Padre Jorge Aquino.
Quando nos dispomos a falar do cônjuge perfeito, creio que por uma questão de didática, seria interessante começar dividindo o assunto em aspectos desse tema que julgamos de extrema importância.
1. A definição de perfeição. De uma perspectiva semântica o “ser” perfeito é aquele completo ou que não precisa de qualquer melhoria. Filosoficamente, o perfeito é “aquele que se conforma com a definição do tipo ideal”. Acredito, no entanto, que inicialmente precisamos compreender que é muito difícil definir o que é ser perfeito em uma perspectiva prática. Talvez a perfeição não seja definida positivamente, mas negativamente, ou seja, o ser perfeito é aquele que não tem defeitos. Talvez não. Talvez seja preciso definir a perfeição tanto positiva quanto negativamente. Mas será que existe alguém assim? A antropóloga Mirian Goldenberg fez uma pesquisa com 835 pessoas para escrever seu livro Porque os homens e as mulheres traem, e em uma de suas questões ela perguntava pelo homem ideal e pela mulher ideal dos brasileiros. O interessante é que para a maioria das mulheres a resposta era: “o meu marido melhorado”, e para a maioria dos homens a resposta era: “minha atual, só que sem alguns defeitos”.

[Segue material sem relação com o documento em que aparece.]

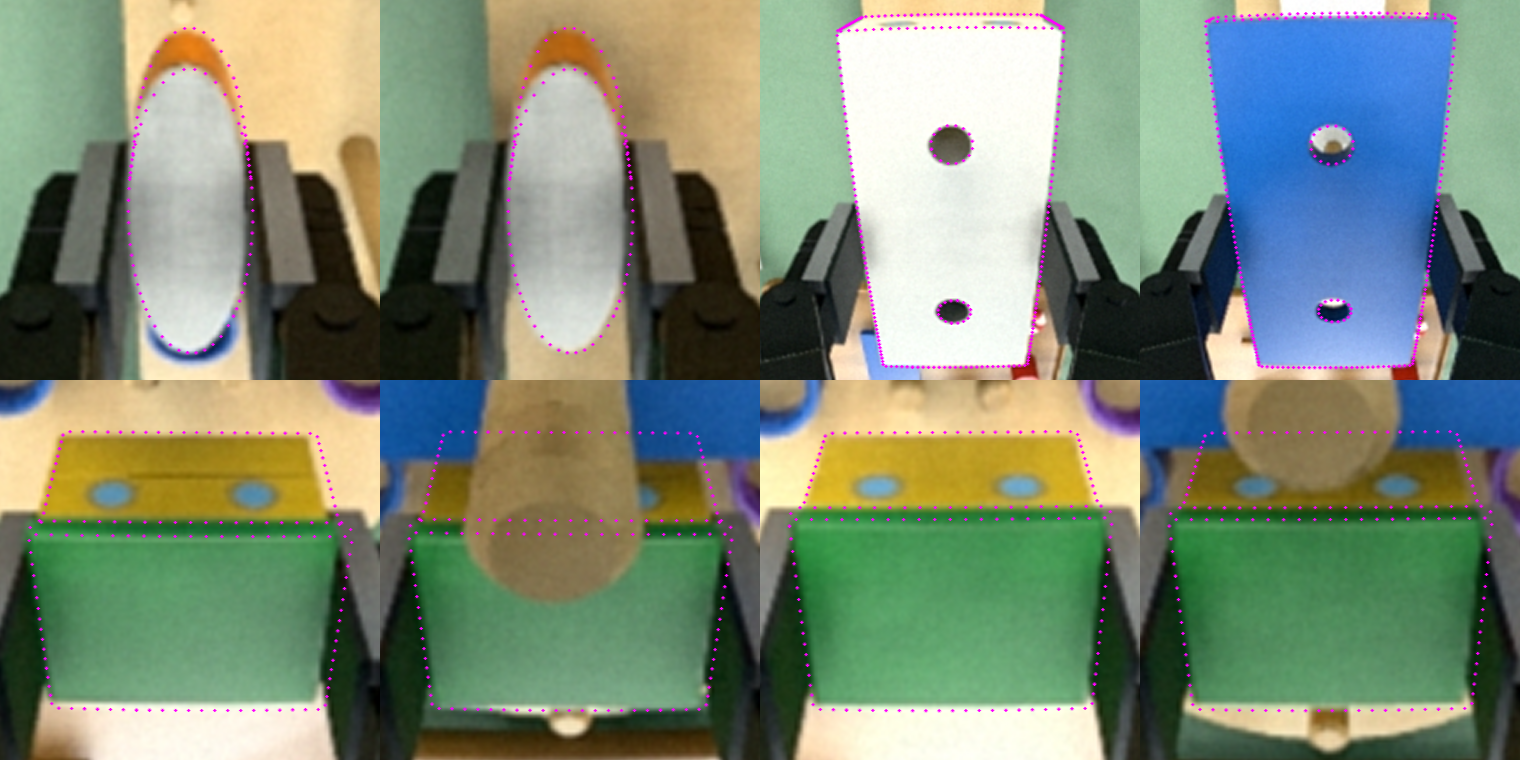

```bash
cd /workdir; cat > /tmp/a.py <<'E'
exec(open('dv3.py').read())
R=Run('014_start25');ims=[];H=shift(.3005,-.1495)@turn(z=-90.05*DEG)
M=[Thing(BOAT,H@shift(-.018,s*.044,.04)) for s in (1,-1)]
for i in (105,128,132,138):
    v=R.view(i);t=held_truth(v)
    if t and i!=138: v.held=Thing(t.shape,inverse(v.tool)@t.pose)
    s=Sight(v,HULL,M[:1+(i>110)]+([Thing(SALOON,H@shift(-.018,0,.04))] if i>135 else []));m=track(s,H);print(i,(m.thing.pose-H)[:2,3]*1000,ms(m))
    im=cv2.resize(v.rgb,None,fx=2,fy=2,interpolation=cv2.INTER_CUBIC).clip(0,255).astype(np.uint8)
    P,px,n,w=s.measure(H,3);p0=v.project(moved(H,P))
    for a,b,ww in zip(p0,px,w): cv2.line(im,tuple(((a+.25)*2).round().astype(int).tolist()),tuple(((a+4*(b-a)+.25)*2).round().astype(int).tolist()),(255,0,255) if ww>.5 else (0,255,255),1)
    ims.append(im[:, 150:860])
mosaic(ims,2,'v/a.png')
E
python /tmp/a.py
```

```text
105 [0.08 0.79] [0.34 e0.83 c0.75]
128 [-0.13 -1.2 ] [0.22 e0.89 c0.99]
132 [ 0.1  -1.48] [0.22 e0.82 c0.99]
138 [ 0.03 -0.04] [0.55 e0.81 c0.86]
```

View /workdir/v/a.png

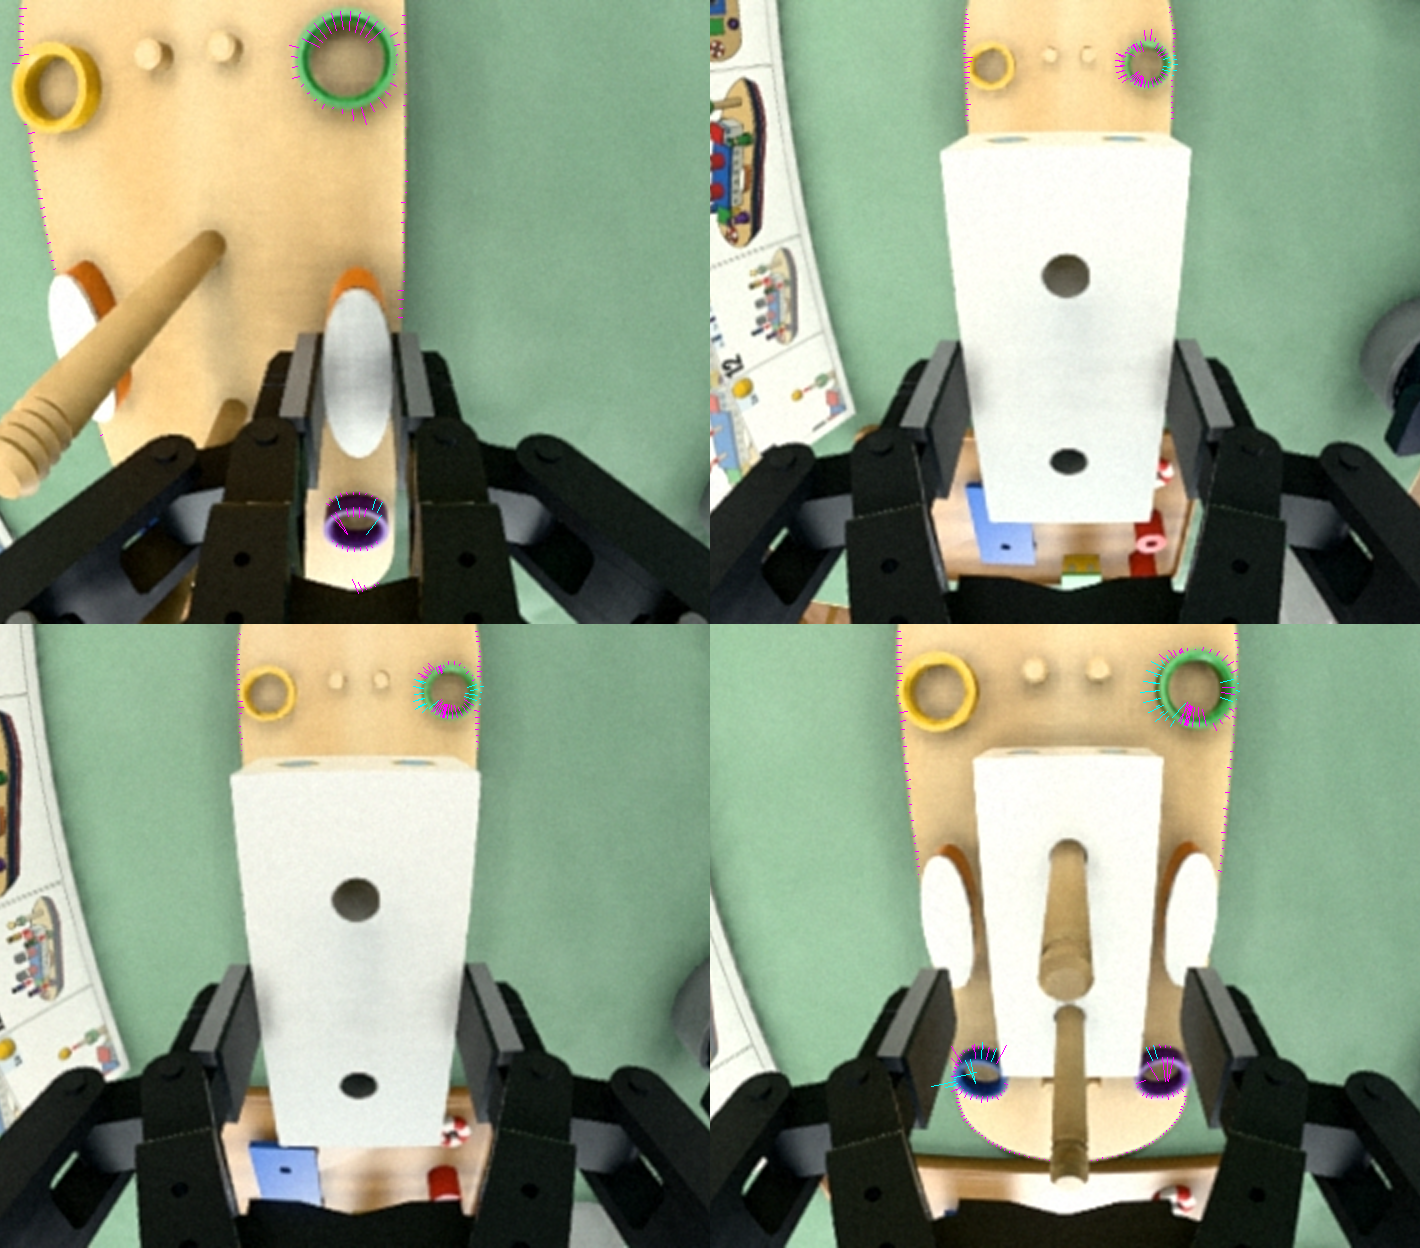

Para as mulheres brasileira, as 10 características mais citadas que deveriam marcar o homem ideal é que ele deveria ser mais: fiel, sincero, honesto, corajoso, alegre, rico, sensual, magro, tarado e culto. Já os homens, por seu turno, entenderam que as 10 características principais que marcariam a mulher ideal é que elas deveriam ser menos: ciumenta, chata, exigente, carente, dependente, insegura, complicada, mal-humorada, histérica e gorda. Moral da história, elas querem mais e eles querem menos.
2. A expectativa e a frustração. O que muitas vezes não somos capazes de compreender é que nossas frustrações são diretamente proporcionais às nossas expectativas. Desejamos alguém belo, gentil, honesto, responsável, carinhoso, etc. mas, quando essa pessoa “pisa na bola” o sonho desmorona e aí, procuramos outra pessoa. Na realidade os dois grandes frutos da idealização do amor são a infelicidade e a frustração. Isso ocorre porque não existem príncipes ou princesas encantadas no mundo real, e sim pessoas normais, com virtudes e defeitos. E, para piorar a situação, a cultura romântica que herdamos do século XVIII nos fez acreditar que devemos coloca no “outro” a responsabilidade de nos fazer feliz. Em outras palavras, se sou infeliz a culpa é dele(a).
3. A origem desta expetativa. Conforme nos ensina o ilustre sociólogo britânico Antony Giddens (1938), em seu texto A transformação da intimidade, a grande promessa de felicidade está voltada para a satisfação dos anseios da felicidade conjugal, tese datada historicamente e que aparece em meados do século XVIII, acompanhada da premissa de que uma relação depende do empenho emocional mútuo e de uma completa adequação no sentimento de pertencimento, renúncia e confiança completa e incondicional.
Conforme aprendemos com Giddens, esta forma de encarar a felicidade e, portanto, a perfeição na vida conjugal, surge justamente com o movimento filosófico-literário conhecido como Romantismo. Antes dele, o amor não era idealizado como hoje o é. Antes desta data não se acreditava que a felicidade ou a plenitude pessoal eram alcançadas pelo caminho do amor. Na realidade, este modelo de amor romântico perdurou fortemente entre os séculos XVIII e XX.
Para concluir, é importante ressaltar que hoje, no século XXI, vivemos uma mudança epocal na qual permanecem alguns aspectos do romantismo (a busca pelo ideal) ao mesmo tempo em que a “cultura do mercado”, com a valorização da imagem, invadiu as relações. Em outras palavras, como revela a pesquisa feita pela doutora Goldman, o último elemento citado para identificar o homem ideal é ser mais culto, ao passo que a mulher ideal deveria ser menos gorda. Hoje a “imagem” é tudo. Eis a razão por que o Brasil é o país em que se faz o maior número de cirurgias plásticas do mundo. A essência deu lugar à aparência e o Ser ao Ter.
O que é mais triste na visão romântica é que ela nos leva a acreditar que a responsabilidade de nos fazer alguém feliz está na outra pessoa. Por outro lado, o que há de mais triste na visão contemporânea é a incapacidade de se compreender as limitações do outro e, simplesmente, desistir de uma relação, achando que uma terceira pessoa suprirá nossas expectativas. O que precisamos aprender é a conviver com a realidade concreta de nosso cônjuge, abandonando aquele sonho idealizado do romantismo ao mesmo tempo em que abandonamos a ditadura da imagem. A grande questão que fica é: estamos dispostos a enxergar e amar o outro como ele é, e não apenas como nós o idealizamos?